淮南郡频临东海,自大周立国以来,繁华盛景,只因临海,多水寇、蛮夷滋事,容易趁虚而入,故从建城以来,便设有郡守专管民生,总督专管军队,虽然一开始面上两不相干,但历代双方励精图治、力保一方平安,倒生出几分交情。可渐渐地安居乐业后便对总督而进行削了权,以至于到最后,总督就如一个有名无实的虚责一般而被郡守久久压制。久而久之,郡守与当直乡绅狼狈为奸而不作为,才会有今日的大洪灾。
也是,挡人前程,买凶杀人怕都是家常便饭!
陈青染一声冷笑,心中一阵烦躁。若先生没有武功傍身,那么是不是早已成为剑下魂?
她抬眸定定地看着查良华,低沉地说道:“先生还是想如何下手吧。这里太闷了,我先出去转转。”
话音一落,陈青染纵身一跃,飞掠而去。
总督府中,一抹人影在墙头疾走,随后绕过曲廊亭榭,最后在一座修葺简雅的庭院中落下。
她探首一阵查看,这才发现,庭院两侧是厢房,正中是正厅,庭院中心是练武之地。而此时戚季威正在院中舞弄着兵器。
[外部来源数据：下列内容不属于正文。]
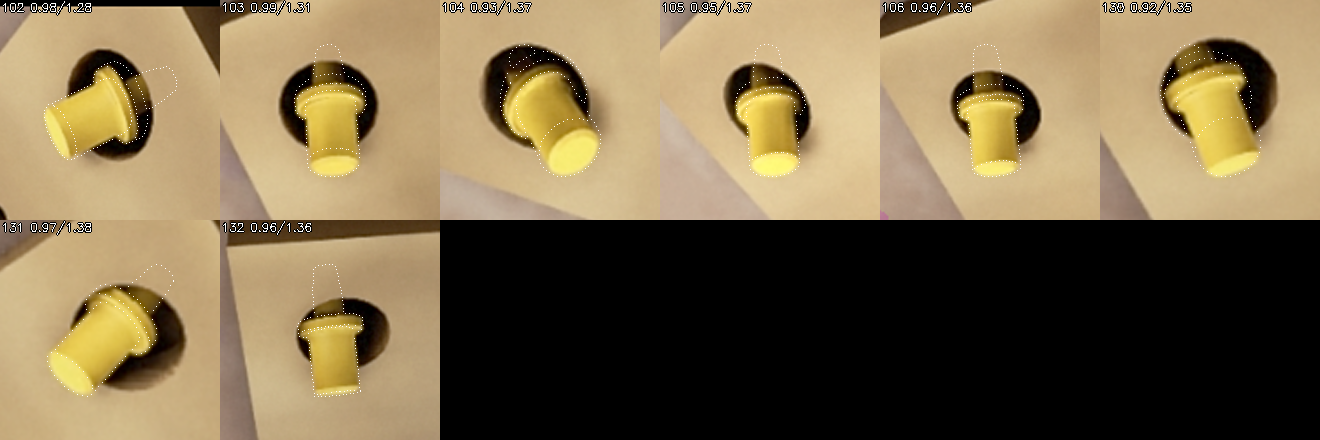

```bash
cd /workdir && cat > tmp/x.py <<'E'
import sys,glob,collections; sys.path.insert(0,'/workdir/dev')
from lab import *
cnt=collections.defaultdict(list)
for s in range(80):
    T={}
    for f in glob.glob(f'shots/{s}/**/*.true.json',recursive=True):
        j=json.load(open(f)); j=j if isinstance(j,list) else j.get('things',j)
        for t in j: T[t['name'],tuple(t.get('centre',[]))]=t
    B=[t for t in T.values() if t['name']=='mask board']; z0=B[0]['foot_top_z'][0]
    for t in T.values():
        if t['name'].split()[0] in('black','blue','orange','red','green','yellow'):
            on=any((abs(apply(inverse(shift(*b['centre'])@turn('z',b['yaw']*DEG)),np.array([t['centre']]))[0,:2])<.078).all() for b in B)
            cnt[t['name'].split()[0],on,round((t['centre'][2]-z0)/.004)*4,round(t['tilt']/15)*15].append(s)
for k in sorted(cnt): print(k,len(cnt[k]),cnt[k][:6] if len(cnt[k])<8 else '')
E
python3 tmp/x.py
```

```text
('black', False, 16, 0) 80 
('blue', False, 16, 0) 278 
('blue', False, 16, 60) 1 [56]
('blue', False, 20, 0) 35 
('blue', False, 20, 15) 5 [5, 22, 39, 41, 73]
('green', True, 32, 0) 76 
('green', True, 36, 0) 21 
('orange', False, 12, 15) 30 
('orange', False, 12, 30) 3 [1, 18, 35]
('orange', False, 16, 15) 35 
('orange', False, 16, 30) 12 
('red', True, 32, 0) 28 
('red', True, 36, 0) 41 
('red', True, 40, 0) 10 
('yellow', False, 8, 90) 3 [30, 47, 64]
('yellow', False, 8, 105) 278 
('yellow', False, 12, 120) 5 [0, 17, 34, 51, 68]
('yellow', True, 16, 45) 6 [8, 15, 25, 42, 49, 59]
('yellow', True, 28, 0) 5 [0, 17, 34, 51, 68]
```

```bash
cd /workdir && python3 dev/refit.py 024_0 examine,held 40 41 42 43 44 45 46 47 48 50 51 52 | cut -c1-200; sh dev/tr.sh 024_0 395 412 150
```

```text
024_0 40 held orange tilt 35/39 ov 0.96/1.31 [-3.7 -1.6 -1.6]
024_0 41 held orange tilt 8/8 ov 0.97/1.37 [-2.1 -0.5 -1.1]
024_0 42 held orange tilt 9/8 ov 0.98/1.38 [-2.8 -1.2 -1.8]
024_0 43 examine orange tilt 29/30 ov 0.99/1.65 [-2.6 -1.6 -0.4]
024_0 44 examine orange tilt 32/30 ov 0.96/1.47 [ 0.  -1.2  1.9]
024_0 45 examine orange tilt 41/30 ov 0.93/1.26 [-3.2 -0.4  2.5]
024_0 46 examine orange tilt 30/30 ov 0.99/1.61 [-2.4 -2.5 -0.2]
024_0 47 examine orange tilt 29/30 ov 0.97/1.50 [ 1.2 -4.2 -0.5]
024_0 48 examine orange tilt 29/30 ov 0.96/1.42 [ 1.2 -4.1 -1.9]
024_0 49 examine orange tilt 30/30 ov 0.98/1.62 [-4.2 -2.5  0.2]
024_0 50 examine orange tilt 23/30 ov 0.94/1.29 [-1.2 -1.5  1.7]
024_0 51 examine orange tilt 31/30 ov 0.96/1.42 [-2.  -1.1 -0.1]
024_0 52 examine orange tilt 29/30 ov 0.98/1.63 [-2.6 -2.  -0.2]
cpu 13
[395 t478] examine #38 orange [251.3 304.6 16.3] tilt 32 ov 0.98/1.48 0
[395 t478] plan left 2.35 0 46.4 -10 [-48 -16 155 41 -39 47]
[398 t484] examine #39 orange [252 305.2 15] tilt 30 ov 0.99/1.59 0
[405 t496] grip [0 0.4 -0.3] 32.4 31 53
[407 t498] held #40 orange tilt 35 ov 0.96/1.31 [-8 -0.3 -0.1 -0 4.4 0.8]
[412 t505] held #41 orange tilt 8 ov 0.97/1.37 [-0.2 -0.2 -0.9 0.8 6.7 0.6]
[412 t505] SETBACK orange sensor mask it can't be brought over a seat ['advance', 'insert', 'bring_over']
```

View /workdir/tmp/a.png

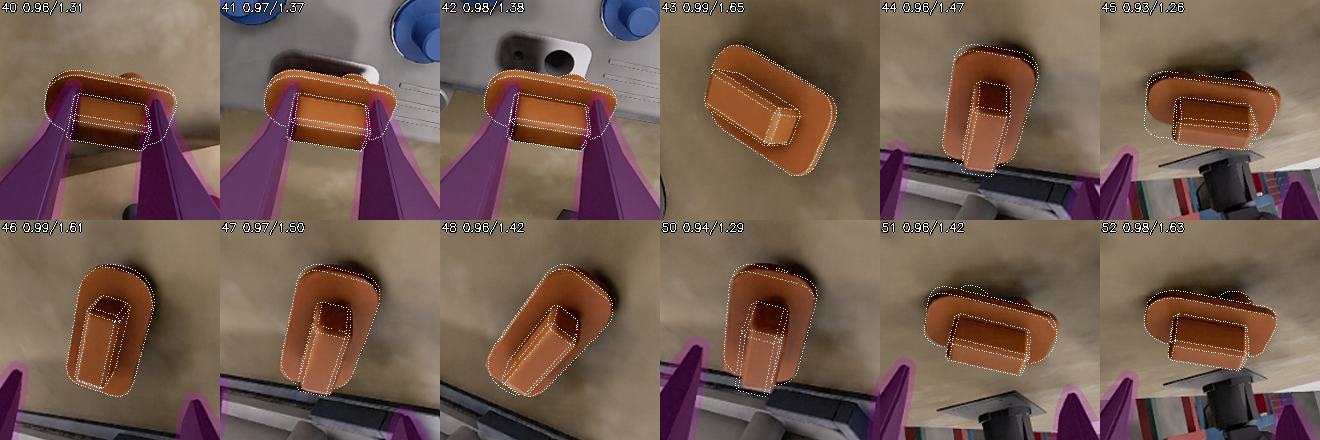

陈青染悄然落下,静静地看着他。却见他耳目一动,随即手中的利剑突然地一个回身刺,刺向了陈青染。
陈青染眸光一动,连忙脚下一点,飞身而起。戚季威一抬头,便见一少年,翩飞而起,容颜清俊,双眸流转,当真是美如冠玉,英姿勃发。
他见陈青染并未出手,心中一阵疑惑,倒是停了下来,没在主动攻击。
“戚大人,你看这大晚上的也不适合进去坐坐,不如随我上屋顶一聊?”陈青染眉目清冷地看着他,浅浅笑道。
大人?她是——
他心下一惊,听声音应该是位姑娘。
他抬眼仔细打量着月下之影一脸从容之态,心中更是起疑。
“姑娘请。”戚季威点了点头,右手微抬,道。
陈青染微微提气轻跃,瞬间来到屋顶上,大大方方地坐了下来。
戚季威紧随其后,在她的身旁坐下,正欲开口,便见她的手中拿着一枚令牌,月光下透着一抹庄严!
她是——
她竟然是那人!
他面色大惊,深深地吸了口气,忙起身,欲行礼。
江南的风,丝丝柔柔,吹得人似要醉了一般。
她淡淡摆了摆手阻止了他想要说的话,抬眸看着天边的月,她都不记得有多久没有抬头望天了。
月色清风下,她青丝飞逸,衣袂飘飘,一袭白色长衫如谪仙。